En este contexto, urge la intervención de los líderes de Morena, quienes parecen estar ocupados en otros menesteres o directamente inmersos en el mismo conflicto.

Y Sepa La Bola… pero el próximo domingo 30 de marzo arrancan en todo el país las campañas para ministros, jueces y magistrados, marcando un hito en la historia de México.
Por primera vez, los ciudadanos tendrán la oportunidad de elegir a quienes ocuparán puestos clave del Poder Judicial mediante el voto universal. En esta elección se definirán 1,749 magistrados y jueces estatales en 17 estados, así como 881 cargos en el Poder Judicial de la Federación. Sin embargo, este proceso llega en un contexto preocupante, donde la independencia del Poder Judicial está en riesgo.
La reciente reforma judicial ha desmantelado la estructura de la Suprema Corte de Justicia, un bastión de independencia que funcionaba como contrapeso del poder ejecutivo. Ahora, este último busca consolidar su control sobre todos los espacios, poniendo en jaque la separación de poderes, fundamental para la democracia.

En el ámbito de las ministras, destacan nombres como Loreta Ortiz, mientras que otros, como Valentina Batres, han perdido el favor del público. A medida que se acercan las elecciones, las campañas para jueces y magistrados se intensifican, pero la desconfianza en el sistema es palpable.
Desde el inicio de este proceso electoral, han resurgido viejas prácticas políticas. El partido en el poder, al no contar con la mayoría, negoció con elementos del sistema anterior para lograr la reforma judicial. Esto ha generado desinterés generalizado entre la población, que se siente desanimada ante la perspectiva de votar el 1 de junio.
La sombra de un pasado amañado vuelve a asomarse, y la incertidumbre sobre la legitimidad del proceso electoral crece. La historia recordará a Miguel Ángel Yunes como un personaje clave en esta elección, pues al desbaratar el poder federal, puso en jaque no solo a la Suprema Corte, sino también a los tribunales de los 32 estados del país.
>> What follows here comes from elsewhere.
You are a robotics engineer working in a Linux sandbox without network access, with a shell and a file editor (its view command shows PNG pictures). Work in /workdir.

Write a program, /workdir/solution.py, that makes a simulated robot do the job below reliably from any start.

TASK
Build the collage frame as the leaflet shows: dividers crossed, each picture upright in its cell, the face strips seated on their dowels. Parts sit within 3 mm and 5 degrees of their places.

Además, el contexto electoral está marcado por restricciones: los candidatos no pueden comprar publicidad ni hacer campaña anticipada; los partidos tienen prohibido entregar dinero o bienes a cambio de votos; y los servidores públicos no pueden utilizar su cargo para favorecer a nadie. Incluso los medios de comunicación tienen limitaciones, pues no pueden publicar encuestas antes de la elección.
En este panorama, el verdadero reto no es solo la competencia entre candidatos, sino el desconocimiento del proceso por parte de la ciudadanía. Sin una estructura electoral adecuada y con la desconfianza reinante, la elección judicial de 2025 corre el riesgo de convertirse en una mera formalidad, donde el voto duro en plazas como el Zócalo podría definir el futuro del Poder Judicial en México.
La pregunta persiste: ¿serán los ciudadanos quienes realmente elijan a sus representantes en el Poder Judicial, o será un grupo selecto quien determine el rumbo de la justicia en el país? La respuesta a esta interrogante podría definir el futuro de la democracia en México.